All Star United's songs have been licensed in recent years for use on ABC's The Evidence, the movie Saved!, the trailer for the film Superbad, and multiple CBS network imaging campaigns.

==Band history==
All Star United was formed in 1996 by frontman Ian Eskelin, drummer Christian Crowe, guitarist Brian Whitman, keyboardist Patrick McCallum, and bassist Gary Miller. Shortly after, Miller was replaced by Adrian Walther, and guitarist Dave Clo was added to the line-up. They released their eponymous debut album in 1997 to much critical acclaim. They followed it with International Anthems for the Human Race in 1998, which received equal praise.
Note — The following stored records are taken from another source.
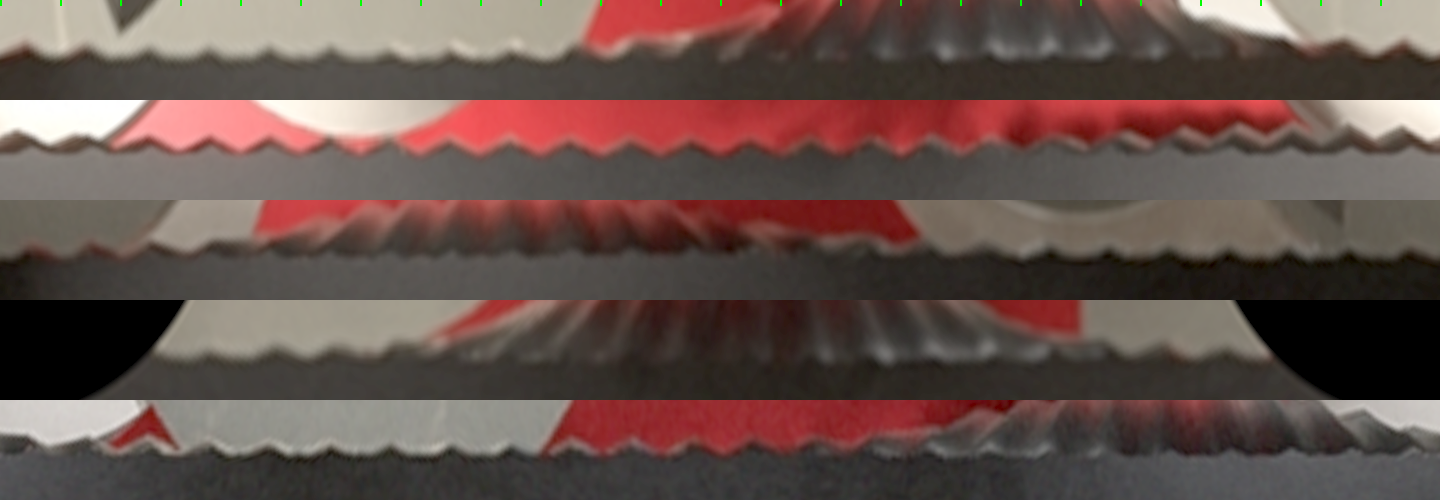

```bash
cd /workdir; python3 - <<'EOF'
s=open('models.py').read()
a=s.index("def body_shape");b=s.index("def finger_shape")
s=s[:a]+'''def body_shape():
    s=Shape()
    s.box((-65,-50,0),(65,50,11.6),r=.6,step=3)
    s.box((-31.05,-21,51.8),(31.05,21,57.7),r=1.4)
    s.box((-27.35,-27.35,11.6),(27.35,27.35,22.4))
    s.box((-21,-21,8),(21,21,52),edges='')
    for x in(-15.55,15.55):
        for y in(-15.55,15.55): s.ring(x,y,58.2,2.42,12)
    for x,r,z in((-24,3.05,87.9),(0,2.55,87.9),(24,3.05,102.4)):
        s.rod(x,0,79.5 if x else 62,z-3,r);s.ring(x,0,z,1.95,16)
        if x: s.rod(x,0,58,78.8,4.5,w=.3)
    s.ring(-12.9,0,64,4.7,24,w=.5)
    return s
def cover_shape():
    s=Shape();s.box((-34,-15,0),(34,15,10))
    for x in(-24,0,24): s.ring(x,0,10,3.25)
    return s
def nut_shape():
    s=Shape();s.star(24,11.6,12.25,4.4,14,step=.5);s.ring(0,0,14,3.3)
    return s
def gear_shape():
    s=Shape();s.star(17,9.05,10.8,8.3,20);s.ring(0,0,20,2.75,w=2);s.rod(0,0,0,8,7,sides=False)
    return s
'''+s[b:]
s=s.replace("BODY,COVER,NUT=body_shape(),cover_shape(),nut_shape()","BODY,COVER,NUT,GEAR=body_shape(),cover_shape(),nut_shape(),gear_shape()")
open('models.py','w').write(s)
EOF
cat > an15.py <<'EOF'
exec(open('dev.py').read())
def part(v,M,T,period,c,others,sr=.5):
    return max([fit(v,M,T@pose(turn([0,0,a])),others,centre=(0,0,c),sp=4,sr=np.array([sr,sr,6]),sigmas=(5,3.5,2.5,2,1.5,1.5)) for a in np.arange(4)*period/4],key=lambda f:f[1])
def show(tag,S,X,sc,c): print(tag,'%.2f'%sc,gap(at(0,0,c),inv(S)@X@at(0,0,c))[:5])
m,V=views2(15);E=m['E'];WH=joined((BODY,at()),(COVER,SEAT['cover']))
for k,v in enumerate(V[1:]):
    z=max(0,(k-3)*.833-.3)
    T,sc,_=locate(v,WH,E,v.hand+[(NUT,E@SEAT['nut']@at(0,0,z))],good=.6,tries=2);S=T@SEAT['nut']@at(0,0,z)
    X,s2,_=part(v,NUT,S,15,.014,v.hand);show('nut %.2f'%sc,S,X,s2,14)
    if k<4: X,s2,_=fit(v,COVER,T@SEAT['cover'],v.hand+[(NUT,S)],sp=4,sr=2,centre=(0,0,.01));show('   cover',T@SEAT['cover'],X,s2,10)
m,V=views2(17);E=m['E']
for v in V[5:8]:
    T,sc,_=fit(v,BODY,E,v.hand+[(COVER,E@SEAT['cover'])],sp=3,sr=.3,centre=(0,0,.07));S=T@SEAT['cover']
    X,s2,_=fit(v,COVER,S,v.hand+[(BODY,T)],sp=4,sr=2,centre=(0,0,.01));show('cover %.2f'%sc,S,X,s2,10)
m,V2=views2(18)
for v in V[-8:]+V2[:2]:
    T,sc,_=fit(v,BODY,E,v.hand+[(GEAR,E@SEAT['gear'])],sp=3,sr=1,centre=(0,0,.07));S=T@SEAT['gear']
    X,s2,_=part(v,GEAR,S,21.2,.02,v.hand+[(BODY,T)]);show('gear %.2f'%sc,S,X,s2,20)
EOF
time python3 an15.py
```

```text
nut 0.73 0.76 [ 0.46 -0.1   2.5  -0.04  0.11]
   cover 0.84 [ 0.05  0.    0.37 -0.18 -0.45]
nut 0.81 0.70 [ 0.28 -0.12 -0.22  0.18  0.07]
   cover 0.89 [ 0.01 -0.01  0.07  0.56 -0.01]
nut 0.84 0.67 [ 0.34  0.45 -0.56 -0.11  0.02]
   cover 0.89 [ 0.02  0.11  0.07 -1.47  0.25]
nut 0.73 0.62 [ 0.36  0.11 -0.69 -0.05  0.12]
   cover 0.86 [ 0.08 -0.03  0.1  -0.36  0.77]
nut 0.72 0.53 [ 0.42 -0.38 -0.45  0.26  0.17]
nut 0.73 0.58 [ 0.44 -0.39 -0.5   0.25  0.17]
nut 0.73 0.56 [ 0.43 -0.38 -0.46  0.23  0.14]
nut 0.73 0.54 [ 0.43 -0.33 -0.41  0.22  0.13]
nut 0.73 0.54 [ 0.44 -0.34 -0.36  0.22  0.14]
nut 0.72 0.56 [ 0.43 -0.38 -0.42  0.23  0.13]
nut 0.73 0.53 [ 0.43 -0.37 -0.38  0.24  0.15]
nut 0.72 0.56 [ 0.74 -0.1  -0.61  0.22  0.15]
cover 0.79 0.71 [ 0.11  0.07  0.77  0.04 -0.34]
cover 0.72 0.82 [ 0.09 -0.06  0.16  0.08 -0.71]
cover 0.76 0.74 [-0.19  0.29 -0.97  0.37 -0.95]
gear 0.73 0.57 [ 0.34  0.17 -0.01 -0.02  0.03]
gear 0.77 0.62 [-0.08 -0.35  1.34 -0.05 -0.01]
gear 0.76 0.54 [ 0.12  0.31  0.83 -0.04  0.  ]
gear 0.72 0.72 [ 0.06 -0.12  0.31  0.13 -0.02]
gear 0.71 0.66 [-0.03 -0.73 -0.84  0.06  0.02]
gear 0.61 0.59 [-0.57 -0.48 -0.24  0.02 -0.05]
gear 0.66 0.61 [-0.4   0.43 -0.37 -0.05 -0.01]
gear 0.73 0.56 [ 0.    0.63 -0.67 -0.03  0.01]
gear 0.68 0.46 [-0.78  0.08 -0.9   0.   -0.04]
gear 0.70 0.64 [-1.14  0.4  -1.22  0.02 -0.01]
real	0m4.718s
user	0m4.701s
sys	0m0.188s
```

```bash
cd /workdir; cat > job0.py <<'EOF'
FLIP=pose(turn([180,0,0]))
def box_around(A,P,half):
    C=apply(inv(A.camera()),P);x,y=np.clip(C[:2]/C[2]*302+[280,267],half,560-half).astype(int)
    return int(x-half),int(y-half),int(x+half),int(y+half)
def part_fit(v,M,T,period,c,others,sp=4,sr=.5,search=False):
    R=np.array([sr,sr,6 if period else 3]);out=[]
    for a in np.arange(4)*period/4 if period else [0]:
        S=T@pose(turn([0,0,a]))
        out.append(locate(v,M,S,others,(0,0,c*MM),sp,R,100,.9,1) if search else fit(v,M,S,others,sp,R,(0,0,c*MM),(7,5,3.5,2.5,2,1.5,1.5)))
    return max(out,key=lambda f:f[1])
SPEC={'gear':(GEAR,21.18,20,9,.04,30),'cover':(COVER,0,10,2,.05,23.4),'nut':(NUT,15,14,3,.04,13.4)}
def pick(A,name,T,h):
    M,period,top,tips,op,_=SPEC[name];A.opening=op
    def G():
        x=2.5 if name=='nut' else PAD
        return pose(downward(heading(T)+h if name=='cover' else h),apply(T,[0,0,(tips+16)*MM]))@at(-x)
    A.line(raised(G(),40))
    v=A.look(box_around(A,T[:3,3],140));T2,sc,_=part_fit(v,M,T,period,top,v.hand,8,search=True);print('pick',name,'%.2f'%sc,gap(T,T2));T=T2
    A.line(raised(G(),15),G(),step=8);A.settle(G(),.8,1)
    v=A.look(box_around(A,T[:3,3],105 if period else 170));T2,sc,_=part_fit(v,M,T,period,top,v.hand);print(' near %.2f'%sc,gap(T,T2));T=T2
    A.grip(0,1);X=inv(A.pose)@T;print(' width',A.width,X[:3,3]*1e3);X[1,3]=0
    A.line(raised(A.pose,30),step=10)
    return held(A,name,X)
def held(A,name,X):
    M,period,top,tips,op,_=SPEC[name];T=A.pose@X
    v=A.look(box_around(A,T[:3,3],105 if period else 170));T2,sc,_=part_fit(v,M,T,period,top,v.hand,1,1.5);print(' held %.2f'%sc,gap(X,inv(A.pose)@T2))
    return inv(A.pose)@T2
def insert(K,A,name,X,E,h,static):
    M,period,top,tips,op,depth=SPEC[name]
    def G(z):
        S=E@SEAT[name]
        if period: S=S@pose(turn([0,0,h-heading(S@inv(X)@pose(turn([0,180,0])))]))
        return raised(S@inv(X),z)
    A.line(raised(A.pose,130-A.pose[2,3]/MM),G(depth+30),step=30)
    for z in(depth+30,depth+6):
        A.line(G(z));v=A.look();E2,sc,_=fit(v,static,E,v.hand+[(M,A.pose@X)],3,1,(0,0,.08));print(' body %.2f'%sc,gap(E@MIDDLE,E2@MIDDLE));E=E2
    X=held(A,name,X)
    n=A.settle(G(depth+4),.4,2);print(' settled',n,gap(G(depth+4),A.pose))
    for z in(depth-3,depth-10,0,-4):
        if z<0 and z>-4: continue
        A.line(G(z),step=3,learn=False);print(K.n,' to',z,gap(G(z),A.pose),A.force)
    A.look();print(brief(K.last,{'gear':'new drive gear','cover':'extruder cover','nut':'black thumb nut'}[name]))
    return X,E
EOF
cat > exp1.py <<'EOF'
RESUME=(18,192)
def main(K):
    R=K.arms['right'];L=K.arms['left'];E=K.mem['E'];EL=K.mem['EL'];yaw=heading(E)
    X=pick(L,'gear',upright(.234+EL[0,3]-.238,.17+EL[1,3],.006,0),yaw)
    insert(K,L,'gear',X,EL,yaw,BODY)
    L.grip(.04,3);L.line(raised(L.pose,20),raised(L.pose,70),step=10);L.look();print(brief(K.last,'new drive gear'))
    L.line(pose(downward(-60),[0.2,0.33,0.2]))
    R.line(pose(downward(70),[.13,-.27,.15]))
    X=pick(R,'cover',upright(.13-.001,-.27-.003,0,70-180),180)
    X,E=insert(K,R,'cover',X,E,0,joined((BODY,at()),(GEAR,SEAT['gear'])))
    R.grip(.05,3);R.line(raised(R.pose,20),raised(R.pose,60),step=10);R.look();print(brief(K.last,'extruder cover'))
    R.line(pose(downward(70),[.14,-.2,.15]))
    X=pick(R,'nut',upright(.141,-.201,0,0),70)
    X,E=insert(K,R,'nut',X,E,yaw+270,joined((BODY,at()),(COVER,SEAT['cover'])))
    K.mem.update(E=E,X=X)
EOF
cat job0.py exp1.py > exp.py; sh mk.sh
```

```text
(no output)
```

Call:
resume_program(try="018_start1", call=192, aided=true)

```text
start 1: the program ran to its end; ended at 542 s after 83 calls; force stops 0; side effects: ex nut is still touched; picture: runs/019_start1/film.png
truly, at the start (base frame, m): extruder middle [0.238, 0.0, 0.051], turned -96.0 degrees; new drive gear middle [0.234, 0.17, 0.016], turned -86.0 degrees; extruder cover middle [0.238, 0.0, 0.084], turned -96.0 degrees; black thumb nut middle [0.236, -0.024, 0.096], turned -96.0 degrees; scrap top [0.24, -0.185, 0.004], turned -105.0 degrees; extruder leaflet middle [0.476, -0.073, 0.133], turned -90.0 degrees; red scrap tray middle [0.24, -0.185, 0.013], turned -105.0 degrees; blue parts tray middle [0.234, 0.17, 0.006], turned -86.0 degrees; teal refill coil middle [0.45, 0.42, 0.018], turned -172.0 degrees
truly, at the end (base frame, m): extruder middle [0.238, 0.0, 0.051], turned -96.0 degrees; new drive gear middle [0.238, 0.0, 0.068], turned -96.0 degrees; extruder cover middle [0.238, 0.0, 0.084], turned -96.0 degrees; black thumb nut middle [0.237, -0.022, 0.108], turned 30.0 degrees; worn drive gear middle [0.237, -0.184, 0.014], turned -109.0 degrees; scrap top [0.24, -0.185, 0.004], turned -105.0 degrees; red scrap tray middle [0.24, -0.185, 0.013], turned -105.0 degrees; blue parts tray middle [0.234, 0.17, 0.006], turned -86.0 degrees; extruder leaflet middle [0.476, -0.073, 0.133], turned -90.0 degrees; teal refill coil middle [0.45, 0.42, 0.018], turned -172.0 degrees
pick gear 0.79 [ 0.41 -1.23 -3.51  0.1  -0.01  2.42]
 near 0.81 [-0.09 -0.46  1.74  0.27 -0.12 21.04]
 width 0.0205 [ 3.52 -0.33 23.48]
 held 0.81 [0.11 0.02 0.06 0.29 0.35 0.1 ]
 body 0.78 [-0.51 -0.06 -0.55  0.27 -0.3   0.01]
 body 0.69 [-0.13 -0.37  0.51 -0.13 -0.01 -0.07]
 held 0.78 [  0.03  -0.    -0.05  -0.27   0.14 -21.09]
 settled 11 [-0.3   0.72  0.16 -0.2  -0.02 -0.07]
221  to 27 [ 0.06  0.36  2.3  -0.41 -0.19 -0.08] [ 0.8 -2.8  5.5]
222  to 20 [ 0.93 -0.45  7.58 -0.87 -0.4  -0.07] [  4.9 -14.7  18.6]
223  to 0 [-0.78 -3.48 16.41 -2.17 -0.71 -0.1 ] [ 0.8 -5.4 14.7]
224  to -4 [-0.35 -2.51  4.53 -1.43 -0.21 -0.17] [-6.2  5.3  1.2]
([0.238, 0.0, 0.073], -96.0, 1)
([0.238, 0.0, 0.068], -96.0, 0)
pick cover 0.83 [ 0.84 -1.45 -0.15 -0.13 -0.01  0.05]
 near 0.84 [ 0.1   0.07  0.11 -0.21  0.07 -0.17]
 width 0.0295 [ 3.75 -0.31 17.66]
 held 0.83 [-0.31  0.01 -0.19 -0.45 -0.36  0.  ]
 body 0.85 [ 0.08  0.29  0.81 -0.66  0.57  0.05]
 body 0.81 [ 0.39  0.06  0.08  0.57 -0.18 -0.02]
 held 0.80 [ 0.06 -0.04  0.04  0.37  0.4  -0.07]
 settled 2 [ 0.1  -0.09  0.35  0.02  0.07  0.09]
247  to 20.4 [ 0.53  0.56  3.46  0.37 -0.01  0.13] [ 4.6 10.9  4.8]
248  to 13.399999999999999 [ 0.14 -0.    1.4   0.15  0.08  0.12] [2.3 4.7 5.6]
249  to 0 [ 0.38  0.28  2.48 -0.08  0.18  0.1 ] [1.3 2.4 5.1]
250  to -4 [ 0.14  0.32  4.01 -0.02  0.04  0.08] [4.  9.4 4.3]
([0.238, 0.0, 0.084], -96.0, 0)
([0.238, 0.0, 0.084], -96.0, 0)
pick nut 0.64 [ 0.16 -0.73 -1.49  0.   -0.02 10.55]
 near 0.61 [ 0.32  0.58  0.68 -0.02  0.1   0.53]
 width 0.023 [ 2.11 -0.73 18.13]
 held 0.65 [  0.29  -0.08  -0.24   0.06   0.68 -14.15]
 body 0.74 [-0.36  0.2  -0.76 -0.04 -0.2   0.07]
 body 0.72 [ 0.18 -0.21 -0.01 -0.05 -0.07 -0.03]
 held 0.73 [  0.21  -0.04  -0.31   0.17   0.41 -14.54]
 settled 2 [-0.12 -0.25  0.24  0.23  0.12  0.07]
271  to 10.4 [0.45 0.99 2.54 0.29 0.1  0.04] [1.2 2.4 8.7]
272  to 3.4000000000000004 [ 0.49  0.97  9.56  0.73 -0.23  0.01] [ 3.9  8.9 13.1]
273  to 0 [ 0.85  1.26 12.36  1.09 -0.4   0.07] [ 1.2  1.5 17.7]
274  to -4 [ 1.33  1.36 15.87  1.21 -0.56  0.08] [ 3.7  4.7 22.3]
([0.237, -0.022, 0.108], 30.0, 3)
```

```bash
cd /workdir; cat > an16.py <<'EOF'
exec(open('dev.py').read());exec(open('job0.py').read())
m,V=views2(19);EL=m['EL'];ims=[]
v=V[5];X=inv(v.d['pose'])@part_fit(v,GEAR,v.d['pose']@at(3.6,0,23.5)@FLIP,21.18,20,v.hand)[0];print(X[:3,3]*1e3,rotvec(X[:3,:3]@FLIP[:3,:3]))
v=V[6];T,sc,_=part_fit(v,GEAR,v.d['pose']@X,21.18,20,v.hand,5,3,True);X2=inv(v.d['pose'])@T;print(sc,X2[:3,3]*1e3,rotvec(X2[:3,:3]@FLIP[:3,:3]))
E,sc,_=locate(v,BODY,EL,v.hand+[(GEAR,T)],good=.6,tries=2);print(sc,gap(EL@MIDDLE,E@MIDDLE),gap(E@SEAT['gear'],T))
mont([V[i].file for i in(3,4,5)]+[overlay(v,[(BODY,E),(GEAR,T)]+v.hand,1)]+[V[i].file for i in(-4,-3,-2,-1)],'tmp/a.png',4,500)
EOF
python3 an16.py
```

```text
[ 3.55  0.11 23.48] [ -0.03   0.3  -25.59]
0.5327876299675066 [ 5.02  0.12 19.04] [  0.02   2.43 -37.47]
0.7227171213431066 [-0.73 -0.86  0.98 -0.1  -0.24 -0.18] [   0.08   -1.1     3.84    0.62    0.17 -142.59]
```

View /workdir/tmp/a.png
The band toured heavily in the United States and internationally during this period.

Amidst some line-up changes and label changes, the band released a compilation album titled Smash Hits in 2000. In 2002, the band signed with Delirious? record label, Furious Records, and released their third studio album titled Revolution.

After this, the band retired from heavy touring while Eskelin recorded and released a solo project and produced albums for several other artists. However, in 2007, the original line-up (minus Patrick) reunited and released Love and Radiation.

All Star United's most recent project, The Good Album, was released in January 2010.

== Discography ==

Studio albums
- All Star United (1997)
- International Anthems for the Human Race (1998)
- Revolution (2002)
- Love and Radiation (2007)
- The Good Album (2010)

Extended plays
- Let's Get Crazy (2001)

Compilation albums
- Smash Hits (2000)

Music videos
- "Bright Red Carpet" (1997)
- "Weirdo" (2002)
- "Sweet Jesus" (2002)

==Band members==
===Current members===
- Ian Eskelin - Lead Vocals (1996–present)
- Adrian Walther - Bass (1997–2002, 2006–present)
- Christian Crowe - Drums (1996–2000, 2006–present)
- Mike Payne - Guitars (2002–present)
- Brian Whitman - Guitar (1996–present)

===Former members===
- Patrick McCallum - Keyboards (1996–1999)
- Jeremy Hunter - Bass (2002–2003)
- Gary Miller - Bass (1996–1997)
- Dave Clo - Guitar (1997–1999)
- Troy Daugherty - Guitar (2000)
- Stephen Ekstedt - Guitar (1999–2000)
- Matt Payne - Drums (2000–2003)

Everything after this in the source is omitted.